First of all, look at Iraq's history. The country is created by the british, there is no democratic tradition whatsoevr, they've had dictatorship constantly.
the idea that you can impose democracy on a hostile ground -- utter stupidity!
I believe that trade will help spread democracy, supporting international organisations, IMF, worldbank, UN, etc.. helps spreading democracy, but i've heard that the latter organisation is not so popular at the other side of the atlantic
 
Utter stupidity? Surely not! It's born of a probably-incorrect-but-still-reasonable view that is as old as America's Founders: the idea that liberty is an inherent desire of human beings, that God created them this way. Robert Novak summed it up as "the universal hunger for liberty." For myself, I think the desire for security probably predates the desire for liberty. But it's not completely senseless. Just born of a different worldview. The Pendragon did not support the Iraq War because I believed the rhetoric about democracy in the Middle East--I was always skeptical of that (although anyone who said before Iraq that Arabs and Iraqis were incapable of democracy would have been labeled a racist). I supported the War, and still do, because the world is a better place without Saddam Hussein. Bush used the "war for democracy" rhetoric to win over the last bastion of hopelessly deluded Wilsonians, but in the end we went to war not to make Iraq safer but to make ourselves safer. And the latest statistics show that terror attacks are up in Iraq and Afghanistan but substantially down in the rest of the world.

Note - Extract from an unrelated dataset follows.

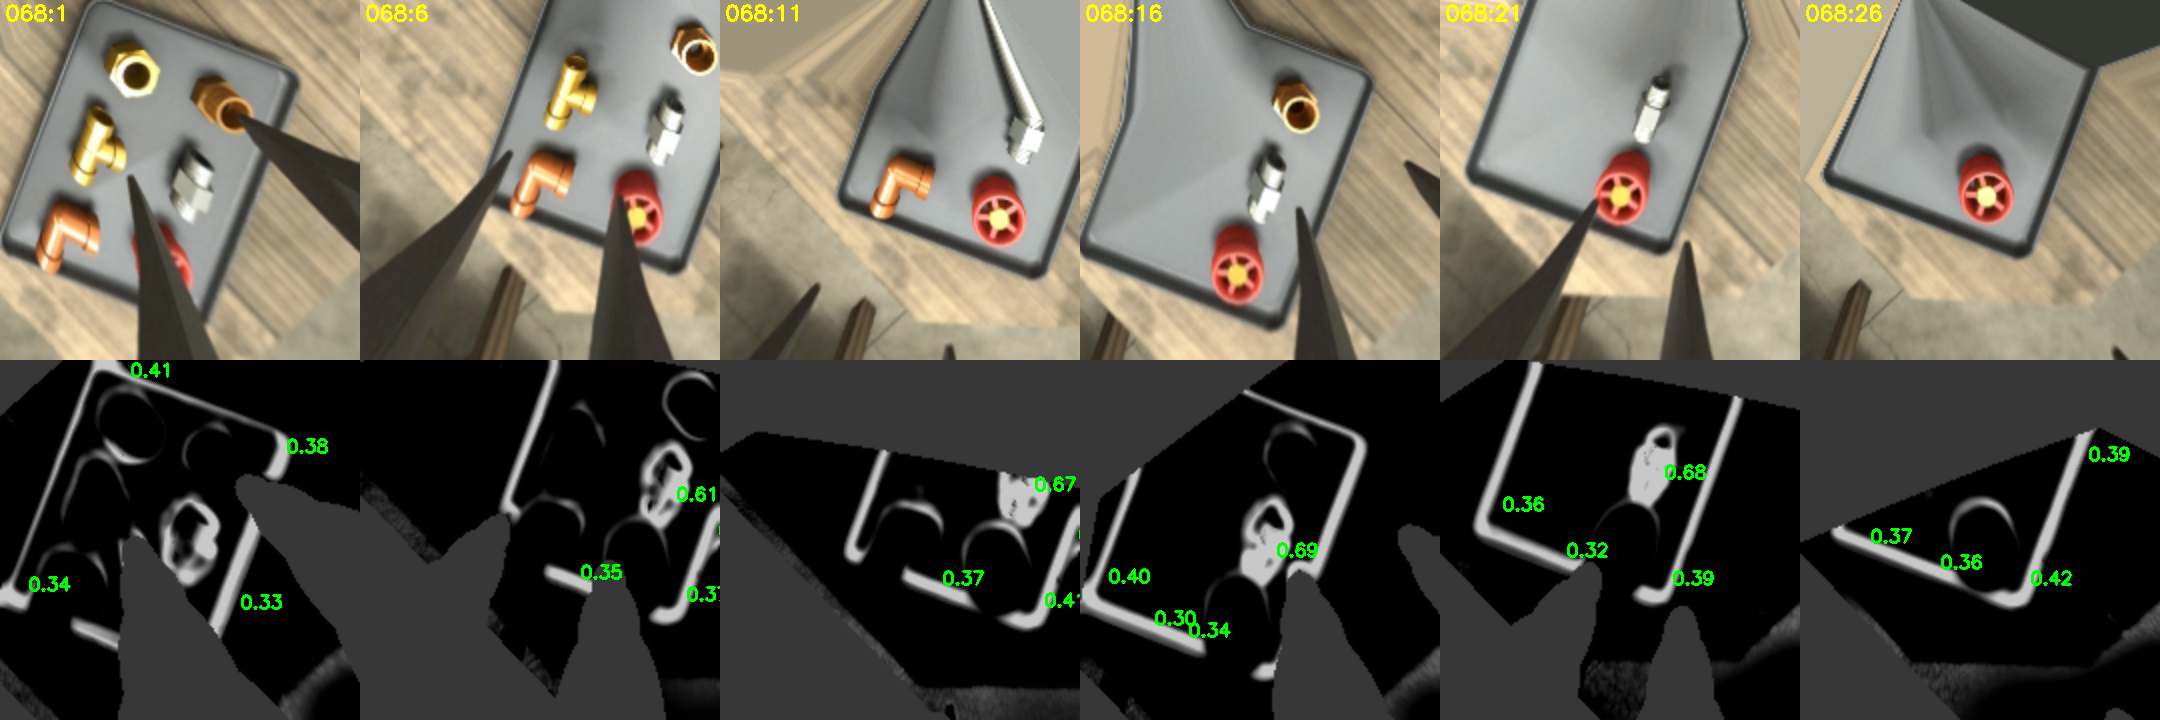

I agree that trade can be a very useful tool of spreading democracy--also an old view (Kant and others). I have to disagree on the efficacy of the UN, however. I can share (some of) my countrymen and women's reservations about an organization that places brutal anarchists and dictators on their Human Rights Committee, and insofar as it proves anything about democracy proves it is hopelessly incompetent and insanely corrupt (Oil-for-Food etc).

You are absolutely right to note that Iraq's history should have been taken into account in framing the post-Saddam government. Iraq is a forced country--three people groups that never should have been a single country. But under Saddam they were being held together by force. Leaving them there no more served the purposes of Iraqi history than trying to establish a democracy. At least if the democracy learns to function, Iraqis might have a shot at either learning to work together or splitting into three democratic countries (probably the best choice). So it's not as if Bush abandoned the historically-proper way things were being done--he merely exchanged one misplaced system with another. Not an improvement necessarily, but not a huge step down either.
 
I truely don't see a (positive) relation between terroracttacks in afgahnistan/iraq and the rest of the world. the (accordingly) fact that terror statistics are down in general has not much to do with the war in iraq i believe.

about the UN, I agree about your criticism, still I think it can be a very effictive way to use american power. The USA has a veto, is still the most powerfull country in the world and though they will have to compromise in the UN and they can not get everything done what they want...still the costs are substantilly lower. How much did the US payed in the first gulf war??? How much are they paying now???